4. E Southern blot analysis of phage Φ3T genome during infection. Numbers indicate time (in min) following infection; U, uninfected. Probe was designed to match positions 94,645–95,416 in the phage genome. Each lane contains 200 ng total DNA.

Figure 5. PglZ phylogeny and classification of BREX subtypes

1. Shown is a phylogenetic tree of the PglZ protein instances detected in this study. The tree is color-coded according to the operon organization of the neighboring genes (BREX types). The gene order and genomic organization of each type is illustrated next to its relevant branch on the PglZ tree. Numbers depict bootstrap values.

2. Prevalence of the different BREX subtypes within the BREX superfamily of defense systems among the sequenced genomes that were analyzed.

Figure 6. Distribution of BREX systems across the phylogenetic tree of bacteria and archaea

Shown is the common tree of bacteria and archaea as represented in the NCBI Taxonomy resource (Materials and Methods). Organisms in which a BREX system exists are colored; color code follows the BREX subtype coloring from Fig5. Extensive horizontal transfer is observed by the lack of coherence between the species tree and the PglZ phylogeny.

Figure 7. Frequent irregularities in the adenine-specific methylase pglX in BREX type 1

1. Irregular genotypes (duplication, inversion, and premature stop codon) associated with pglX.

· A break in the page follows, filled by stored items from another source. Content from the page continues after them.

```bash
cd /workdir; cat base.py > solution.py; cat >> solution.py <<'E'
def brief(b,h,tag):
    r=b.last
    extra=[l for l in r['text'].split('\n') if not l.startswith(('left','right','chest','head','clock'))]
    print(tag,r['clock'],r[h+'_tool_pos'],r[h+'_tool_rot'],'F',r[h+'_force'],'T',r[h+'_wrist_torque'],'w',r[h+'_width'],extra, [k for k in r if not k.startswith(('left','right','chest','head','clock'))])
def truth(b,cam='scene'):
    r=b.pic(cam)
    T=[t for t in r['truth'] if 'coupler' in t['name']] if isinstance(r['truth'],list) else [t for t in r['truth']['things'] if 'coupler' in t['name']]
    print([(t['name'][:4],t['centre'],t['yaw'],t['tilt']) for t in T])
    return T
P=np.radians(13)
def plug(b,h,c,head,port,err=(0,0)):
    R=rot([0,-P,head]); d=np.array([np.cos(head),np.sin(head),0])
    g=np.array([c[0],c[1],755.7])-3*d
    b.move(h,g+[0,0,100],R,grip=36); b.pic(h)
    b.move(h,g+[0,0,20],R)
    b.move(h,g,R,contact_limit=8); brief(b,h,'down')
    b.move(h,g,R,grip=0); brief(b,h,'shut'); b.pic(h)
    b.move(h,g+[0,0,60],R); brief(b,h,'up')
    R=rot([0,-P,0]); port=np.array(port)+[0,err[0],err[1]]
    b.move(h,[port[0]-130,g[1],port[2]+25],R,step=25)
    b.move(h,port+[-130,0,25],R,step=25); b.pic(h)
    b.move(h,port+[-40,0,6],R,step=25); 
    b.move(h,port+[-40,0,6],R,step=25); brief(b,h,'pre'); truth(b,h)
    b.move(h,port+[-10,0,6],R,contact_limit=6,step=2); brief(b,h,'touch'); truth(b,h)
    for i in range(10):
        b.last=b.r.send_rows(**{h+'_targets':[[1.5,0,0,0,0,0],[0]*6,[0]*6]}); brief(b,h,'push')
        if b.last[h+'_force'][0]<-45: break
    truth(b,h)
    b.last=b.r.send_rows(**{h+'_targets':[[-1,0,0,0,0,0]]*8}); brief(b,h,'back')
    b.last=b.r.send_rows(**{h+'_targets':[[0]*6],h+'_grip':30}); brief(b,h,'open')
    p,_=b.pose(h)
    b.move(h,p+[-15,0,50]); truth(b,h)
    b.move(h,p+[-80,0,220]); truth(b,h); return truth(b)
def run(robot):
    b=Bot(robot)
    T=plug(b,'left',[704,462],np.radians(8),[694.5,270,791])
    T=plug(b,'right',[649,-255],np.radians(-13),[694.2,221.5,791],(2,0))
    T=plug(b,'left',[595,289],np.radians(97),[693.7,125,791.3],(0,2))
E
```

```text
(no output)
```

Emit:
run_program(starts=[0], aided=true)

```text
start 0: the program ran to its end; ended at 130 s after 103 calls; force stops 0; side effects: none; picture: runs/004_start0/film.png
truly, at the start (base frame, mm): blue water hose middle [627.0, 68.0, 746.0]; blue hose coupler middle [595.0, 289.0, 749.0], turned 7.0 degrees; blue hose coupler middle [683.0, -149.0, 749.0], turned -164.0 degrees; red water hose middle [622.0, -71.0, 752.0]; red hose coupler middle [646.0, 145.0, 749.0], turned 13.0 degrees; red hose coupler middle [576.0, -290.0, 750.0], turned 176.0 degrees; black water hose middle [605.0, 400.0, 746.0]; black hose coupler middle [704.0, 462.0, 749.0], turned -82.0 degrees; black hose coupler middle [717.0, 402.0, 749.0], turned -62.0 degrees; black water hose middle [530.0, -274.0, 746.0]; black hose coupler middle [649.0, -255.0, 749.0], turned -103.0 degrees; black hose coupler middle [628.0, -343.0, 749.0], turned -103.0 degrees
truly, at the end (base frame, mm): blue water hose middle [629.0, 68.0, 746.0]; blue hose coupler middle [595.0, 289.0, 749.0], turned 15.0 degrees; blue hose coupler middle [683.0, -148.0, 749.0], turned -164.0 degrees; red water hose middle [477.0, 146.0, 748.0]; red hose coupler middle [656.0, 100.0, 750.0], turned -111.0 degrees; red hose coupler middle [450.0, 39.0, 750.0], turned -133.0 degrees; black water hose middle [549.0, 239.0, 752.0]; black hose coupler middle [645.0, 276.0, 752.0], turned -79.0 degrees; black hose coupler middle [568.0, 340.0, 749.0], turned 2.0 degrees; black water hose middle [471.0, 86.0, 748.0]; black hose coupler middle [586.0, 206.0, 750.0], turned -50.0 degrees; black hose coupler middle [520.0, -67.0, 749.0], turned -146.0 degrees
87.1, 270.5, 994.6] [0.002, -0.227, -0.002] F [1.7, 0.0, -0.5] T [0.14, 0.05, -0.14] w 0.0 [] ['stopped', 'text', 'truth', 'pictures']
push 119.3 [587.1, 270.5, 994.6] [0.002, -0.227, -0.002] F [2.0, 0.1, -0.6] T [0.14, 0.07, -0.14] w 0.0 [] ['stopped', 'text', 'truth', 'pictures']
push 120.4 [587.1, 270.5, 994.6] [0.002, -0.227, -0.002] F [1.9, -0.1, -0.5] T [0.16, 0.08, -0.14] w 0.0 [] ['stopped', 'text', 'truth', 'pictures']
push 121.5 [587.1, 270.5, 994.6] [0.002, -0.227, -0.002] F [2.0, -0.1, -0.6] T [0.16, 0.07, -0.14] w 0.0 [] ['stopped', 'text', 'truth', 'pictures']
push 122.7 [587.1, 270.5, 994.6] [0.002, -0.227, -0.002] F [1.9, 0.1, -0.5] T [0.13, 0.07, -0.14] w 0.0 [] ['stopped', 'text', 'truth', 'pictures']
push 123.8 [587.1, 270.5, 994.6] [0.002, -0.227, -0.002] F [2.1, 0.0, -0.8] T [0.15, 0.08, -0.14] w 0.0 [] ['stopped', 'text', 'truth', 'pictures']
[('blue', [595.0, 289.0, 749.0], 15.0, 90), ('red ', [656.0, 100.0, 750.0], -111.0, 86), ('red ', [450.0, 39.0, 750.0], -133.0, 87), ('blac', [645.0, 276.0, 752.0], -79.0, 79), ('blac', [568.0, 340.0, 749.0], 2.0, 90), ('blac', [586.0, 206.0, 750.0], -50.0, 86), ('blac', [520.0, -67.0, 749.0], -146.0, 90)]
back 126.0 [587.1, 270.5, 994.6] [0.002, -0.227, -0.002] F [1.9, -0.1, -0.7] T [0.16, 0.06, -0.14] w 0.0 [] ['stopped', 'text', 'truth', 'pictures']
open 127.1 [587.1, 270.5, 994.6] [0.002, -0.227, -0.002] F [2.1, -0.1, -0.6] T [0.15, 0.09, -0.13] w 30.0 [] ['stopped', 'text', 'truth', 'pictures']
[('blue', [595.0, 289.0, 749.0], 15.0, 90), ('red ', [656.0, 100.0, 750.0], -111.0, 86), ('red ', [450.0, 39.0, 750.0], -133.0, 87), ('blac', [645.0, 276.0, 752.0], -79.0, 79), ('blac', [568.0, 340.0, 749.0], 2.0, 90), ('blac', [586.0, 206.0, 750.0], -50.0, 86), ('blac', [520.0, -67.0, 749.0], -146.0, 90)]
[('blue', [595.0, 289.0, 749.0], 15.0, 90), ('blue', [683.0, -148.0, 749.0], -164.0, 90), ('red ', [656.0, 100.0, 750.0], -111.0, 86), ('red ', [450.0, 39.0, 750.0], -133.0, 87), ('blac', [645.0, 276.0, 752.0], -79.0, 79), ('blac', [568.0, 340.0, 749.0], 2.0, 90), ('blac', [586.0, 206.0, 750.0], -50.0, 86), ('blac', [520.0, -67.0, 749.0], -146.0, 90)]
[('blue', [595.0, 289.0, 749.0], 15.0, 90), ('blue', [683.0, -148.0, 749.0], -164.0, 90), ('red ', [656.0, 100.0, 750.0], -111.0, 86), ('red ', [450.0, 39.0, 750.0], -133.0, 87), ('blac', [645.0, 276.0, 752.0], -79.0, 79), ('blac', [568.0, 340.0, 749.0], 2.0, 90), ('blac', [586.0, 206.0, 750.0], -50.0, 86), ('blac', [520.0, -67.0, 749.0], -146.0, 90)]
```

2. Genomic organization of BREX system type 1 in Methanobrevibacter smithii ATCC 35061.

3. Genomic organization of BREX system type 1 in Lactobacillus rhamnosusGG. A cassette switch between the short and the long forms of pglX is observed when the sequences of two isolates of Lactobacillus rhamnosusGG (accessions FM179322 and AP011548, respectively) are compared. Repeat sequences between the short and long forms are shown in black.